Figure 2. (a) Distribution of experiments by experimenter group (%). (b) Distribution of experiments with new crops by experimenter group (%).

Although some agricultural intervention projects in the study area promoted the growth of specific legume crops, the popularity of legumes among farmer innovators should not be dismissed as a byproduct of these programs. Of the experimental crops that farmers had tried in 2012–2013, 94% were leguminous, and of the experimental varieties that farmers had tried in 2012–2013, 57.1% were leguminous. In addition to the descriptive statistics, the in-depth farmer interviews provide insight into the types of experiments farmers were trying. The quotations provided in Table 2 are representative of the experimentation themes that were created based on survey and interview responses, and demonstrate the wide variety of experiments that farmers were conducting during the 2012–2013 season (responses are marked with household identification numbers).

Table 2. Examples of farmers’ experiments from interviews.

*A specific plant and seed spacing for maize, where one seed is planted per planting station, and one planting station is placed per foot.

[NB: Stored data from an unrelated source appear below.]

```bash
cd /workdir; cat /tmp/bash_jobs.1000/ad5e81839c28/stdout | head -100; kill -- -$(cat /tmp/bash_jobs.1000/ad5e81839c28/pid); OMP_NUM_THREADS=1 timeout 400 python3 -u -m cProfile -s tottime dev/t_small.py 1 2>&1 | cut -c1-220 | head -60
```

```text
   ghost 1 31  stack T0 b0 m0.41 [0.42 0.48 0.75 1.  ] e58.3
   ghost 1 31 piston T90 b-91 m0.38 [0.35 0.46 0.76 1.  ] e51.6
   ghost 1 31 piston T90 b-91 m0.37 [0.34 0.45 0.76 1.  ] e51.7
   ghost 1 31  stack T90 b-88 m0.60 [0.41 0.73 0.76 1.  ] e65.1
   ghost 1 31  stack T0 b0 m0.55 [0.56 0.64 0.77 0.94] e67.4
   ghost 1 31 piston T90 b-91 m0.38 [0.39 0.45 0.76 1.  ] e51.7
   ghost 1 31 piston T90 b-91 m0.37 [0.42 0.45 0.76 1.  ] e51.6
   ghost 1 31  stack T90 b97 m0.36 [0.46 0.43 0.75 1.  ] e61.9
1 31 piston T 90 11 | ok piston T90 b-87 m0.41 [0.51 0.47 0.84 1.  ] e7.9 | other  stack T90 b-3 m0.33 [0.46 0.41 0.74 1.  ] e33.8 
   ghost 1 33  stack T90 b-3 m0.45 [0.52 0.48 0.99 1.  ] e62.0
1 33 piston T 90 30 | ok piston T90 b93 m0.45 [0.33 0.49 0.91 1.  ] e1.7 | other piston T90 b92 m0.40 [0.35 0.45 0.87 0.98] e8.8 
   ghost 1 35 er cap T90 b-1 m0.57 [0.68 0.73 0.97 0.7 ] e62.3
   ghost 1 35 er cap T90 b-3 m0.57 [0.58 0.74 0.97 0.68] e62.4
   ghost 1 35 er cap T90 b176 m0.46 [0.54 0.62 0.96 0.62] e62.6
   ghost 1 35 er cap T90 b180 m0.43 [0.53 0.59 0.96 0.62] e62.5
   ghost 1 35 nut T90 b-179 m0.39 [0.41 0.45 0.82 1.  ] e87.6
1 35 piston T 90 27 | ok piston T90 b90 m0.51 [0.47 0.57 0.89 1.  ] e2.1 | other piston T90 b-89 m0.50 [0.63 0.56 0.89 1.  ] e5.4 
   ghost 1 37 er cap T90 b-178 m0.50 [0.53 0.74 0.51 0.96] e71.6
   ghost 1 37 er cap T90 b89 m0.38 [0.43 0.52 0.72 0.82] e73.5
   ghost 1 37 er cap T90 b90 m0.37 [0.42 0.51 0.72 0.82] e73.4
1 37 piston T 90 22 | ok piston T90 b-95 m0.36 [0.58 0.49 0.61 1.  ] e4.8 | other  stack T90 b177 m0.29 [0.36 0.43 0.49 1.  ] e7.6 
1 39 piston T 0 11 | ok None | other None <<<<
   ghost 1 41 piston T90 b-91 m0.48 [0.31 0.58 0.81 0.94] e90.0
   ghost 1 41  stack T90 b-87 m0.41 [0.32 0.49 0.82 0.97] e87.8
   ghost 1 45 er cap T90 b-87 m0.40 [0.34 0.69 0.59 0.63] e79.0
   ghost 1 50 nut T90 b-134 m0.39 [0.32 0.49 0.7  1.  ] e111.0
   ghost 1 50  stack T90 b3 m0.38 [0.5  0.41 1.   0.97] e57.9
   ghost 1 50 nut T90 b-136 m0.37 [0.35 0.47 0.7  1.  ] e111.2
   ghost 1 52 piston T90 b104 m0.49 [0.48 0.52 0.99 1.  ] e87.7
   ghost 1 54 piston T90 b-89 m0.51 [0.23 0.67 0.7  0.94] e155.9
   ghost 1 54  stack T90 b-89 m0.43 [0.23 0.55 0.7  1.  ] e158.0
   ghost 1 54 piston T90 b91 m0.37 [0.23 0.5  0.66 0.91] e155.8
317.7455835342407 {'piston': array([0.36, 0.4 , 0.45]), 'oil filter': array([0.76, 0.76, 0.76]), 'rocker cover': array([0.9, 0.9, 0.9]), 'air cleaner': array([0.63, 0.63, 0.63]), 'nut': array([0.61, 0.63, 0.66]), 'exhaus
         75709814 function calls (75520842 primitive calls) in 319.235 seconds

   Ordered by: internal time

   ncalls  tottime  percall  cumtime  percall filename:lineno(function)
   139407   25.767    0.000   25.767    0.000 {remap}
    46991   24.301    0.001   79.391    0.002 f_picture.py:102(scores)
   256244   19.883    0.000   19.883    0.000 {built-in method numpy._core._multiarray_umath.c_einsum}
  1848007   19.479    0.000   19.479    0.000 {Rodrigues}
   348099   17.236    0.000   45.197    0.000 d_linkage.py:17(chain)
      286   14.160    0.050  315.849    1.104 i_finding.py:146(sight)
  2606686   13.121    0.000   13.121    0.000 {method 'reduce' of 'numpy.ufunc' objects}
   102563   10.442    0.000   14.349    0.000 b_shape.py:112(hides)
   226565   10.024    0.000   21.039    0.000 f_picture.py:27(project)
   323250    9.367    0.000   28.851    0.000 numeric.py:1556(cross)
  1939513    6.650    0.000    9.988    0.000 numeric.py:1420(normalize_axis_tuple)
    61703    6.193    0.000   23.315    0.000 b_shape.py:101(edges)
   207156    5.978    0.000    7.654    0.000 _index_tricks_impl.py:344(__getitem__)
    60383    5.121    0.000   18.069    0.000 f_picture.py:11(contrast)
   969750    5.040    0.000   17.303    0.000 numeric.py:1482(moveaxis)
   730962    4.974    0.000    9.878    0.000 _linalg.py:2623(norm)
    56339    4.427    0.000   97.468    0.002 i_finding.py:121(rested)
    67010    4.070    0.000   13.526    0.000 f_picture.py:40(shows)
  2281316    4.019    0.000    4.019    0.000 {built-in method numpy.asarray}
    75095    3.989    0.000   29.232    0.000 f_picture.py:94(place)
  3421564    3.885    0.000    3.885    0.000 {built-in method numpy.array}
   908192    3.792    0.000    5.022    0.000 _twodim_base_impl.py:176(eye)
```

Gender, experimentation and household decision-making

The Chi-square tests revealed that the experimenter's gender did not have a statistically significant effect on the types of crops/varieties that were planted experimentally, or on the type of experimental technique that was attempted (Crops: χ2 (9, n = 194) = 7.37, p > 0.05; Varieties: χ2 (3, n = 226) = 0.81, p > 0.05; Technologies: χ2 (22, n = 152) = 31.21, p > 0.05. Despite the non-significant p-value of the Chi-square test, there are several important trends that emerged in the analysis (Table 3). Most experimental legume crops and varieties grown in the 2012–2013 season were planted and managed by both spouses together (45.6% of experiments with new crops were planted by both spouses; 55% of experiments with new varieties were planted and managed by both spouses). In instances where only one person reported planting an experimental legume crop, however, women planted over twice as many unfamiliar legume crops as men (36.3% compared to 17.6% planted by men). Similarly, women planted over four times as many experimental legume varieties as men (35.7% by women compared to 8.5% by men). In general, experiments with crops, varieties and technologies that were conducted by only one person were twice as likely to be led by individual women as men.

Table 3. Types of experiments, by gender.

*Represents laborer for whom no gender information was known (e.g., child).

Motivations and decision-making processes

During the in-depth interviews, farmers spoke of proactive experimentation 162 times, reactive experimentation 65 times and external experiments 77 times. It was not uncommon, however, for farmers to attribute experimentation to a combination of motivators. Table 4 draws upon farmer quotes to provide examples of experiments in all three motivation categories, as well as experiments that were driven by multiple motivations.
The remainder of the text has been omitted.